My general feeling is that technology is leading everything, driving behaviour. That is why the industry prefers the term ‘Digital’. But I have a strong view about how as an industry we have set up separate entities and labeled them as ‘digital agency’. We did this with media and now we are doing it again with new media. We are missing the benefits of seamless cross-pollination. In fact, we are setting ourselves up for duplication and internecine initiatives.
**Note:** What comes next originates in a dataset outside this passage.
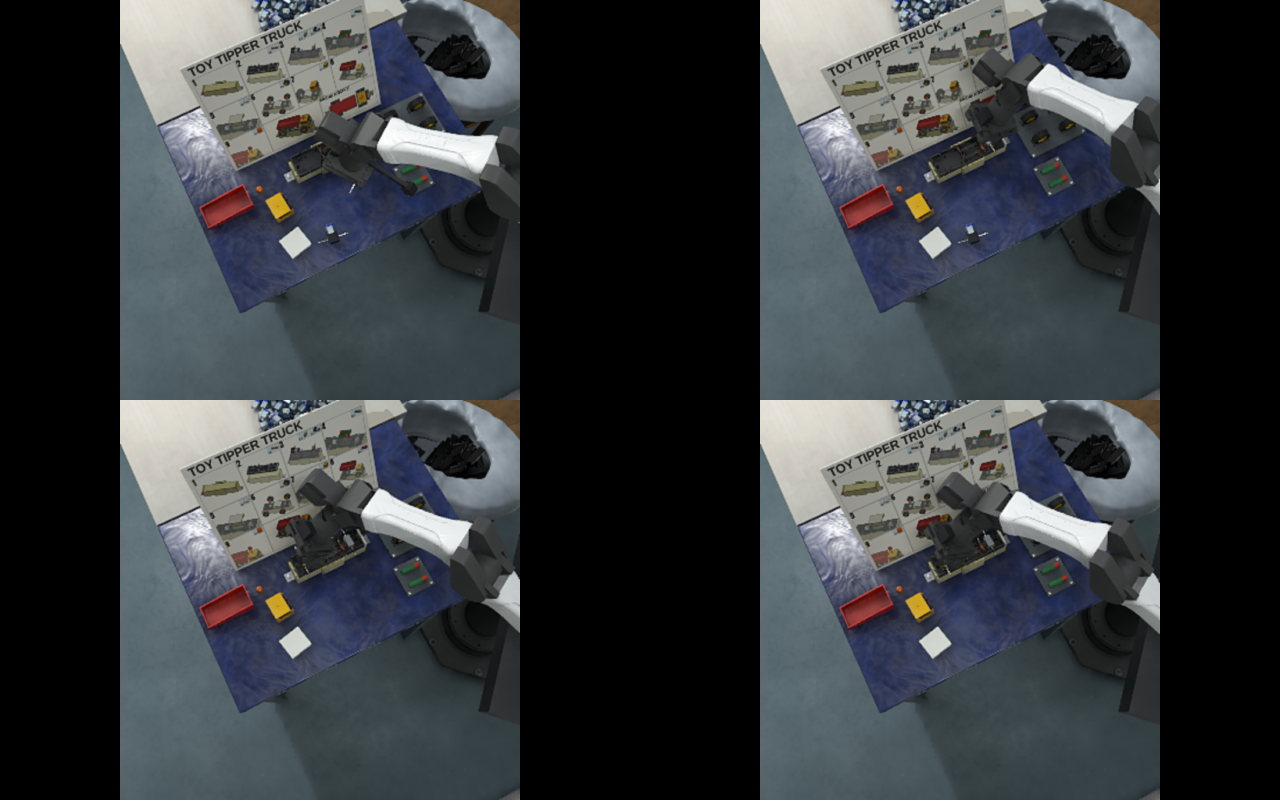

I have a suggestion. Back in the 60s, Doyle Dane & Bernbach was the first advertising agency to put the Copywriter and the Art Director in the same room. We all know the revolutionary consequences of this move. In the late 90s, Leo Burnett put the Strategy guy in the same room with the Copywriter and the Art Director. Everyone knows how account planning became so much more result oriented as a result. Now, I have my idea for our times. (Insert drum roll here!) Bring the Technical guy in. So you have Strategy, Copy, Art and Technical in the same room. The SCAT team, I call it. There you have it – the guy who knows the consumer, the guy who knows the power of words, the guy who can think images and the guy who knows the latest in technology, all in the same room, feeding off each other. Digital will no longer be an appendix to your presentation. It will weave itself into the core of everything you do, depending on the problem on hand. Our campaigns will be cohesive because the teams that created it are. SCAT teams can ensure that old and new media are integrated creatively. And, if we can present ourselves as one to the client, we will be powerful, once again.